Первый день в поезде прошел незаметно. Просматривал расписание и карту железнодорожного пути, знакомился с пассажирами вагона, бурно обсуждал с ними планы борьбы на КВЖД. К вечеру все было переговорено, и следующий день показался мне уже скучным. Уж очень хотелось поскорее приехать в часть.

Чтобы как-то скоротать время, я сел у окна. Передо мной проплывали поля, леса, реки, озера, города, села, словно в чудесном калейдоскопе. Я жадно вглядывался во все то, что видел за окном вагона. Скука прошла. Мимо великих новостроек пролегал путь нашего поезда. Это было увлекательно, интересно.

— Здесь будет новый город металлургов — Магнитогорск.

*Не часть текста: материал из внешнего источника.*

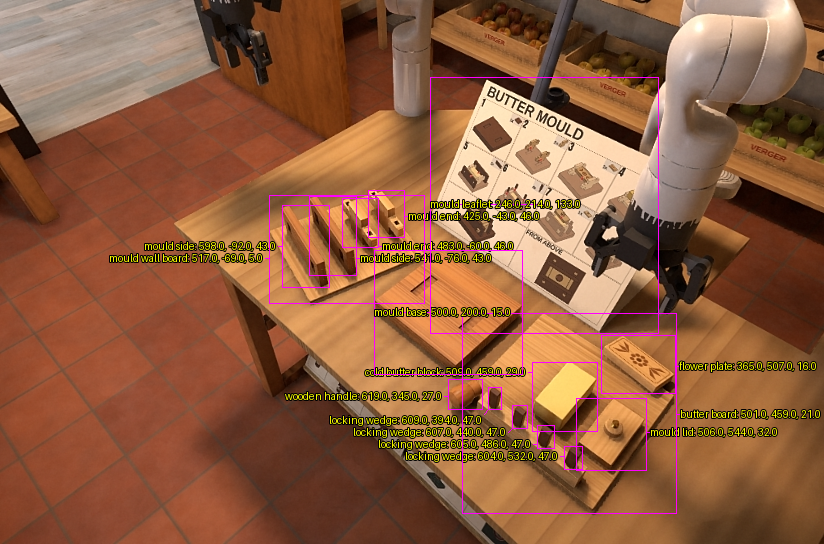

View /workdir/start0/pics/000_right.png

— Здесь будет Кузбасс — второй Донбасс.

В Новосибирске в моем купе появился новый пассажир. Седые волосы и длинная борода не оставляли сомнения в его преклонном возрасте. Мы быстро познакомились.

Федор Ильич Рязанов — так звали нового пассажира — оказался очень интересным собеседником. Он родился во Владивостоке. Отец и дед его были потомственными моряками. Сам Федор Ильич окончил мореходное училище и, получив звание судового механика, добрых три десятка лет плавал по морям и океанам. Плавал на самых различных судах — от небольшого портового катера до океанского лайнера.

— Сейчас не плаваю. Годы…

— На пенсии, — высказал я догадку.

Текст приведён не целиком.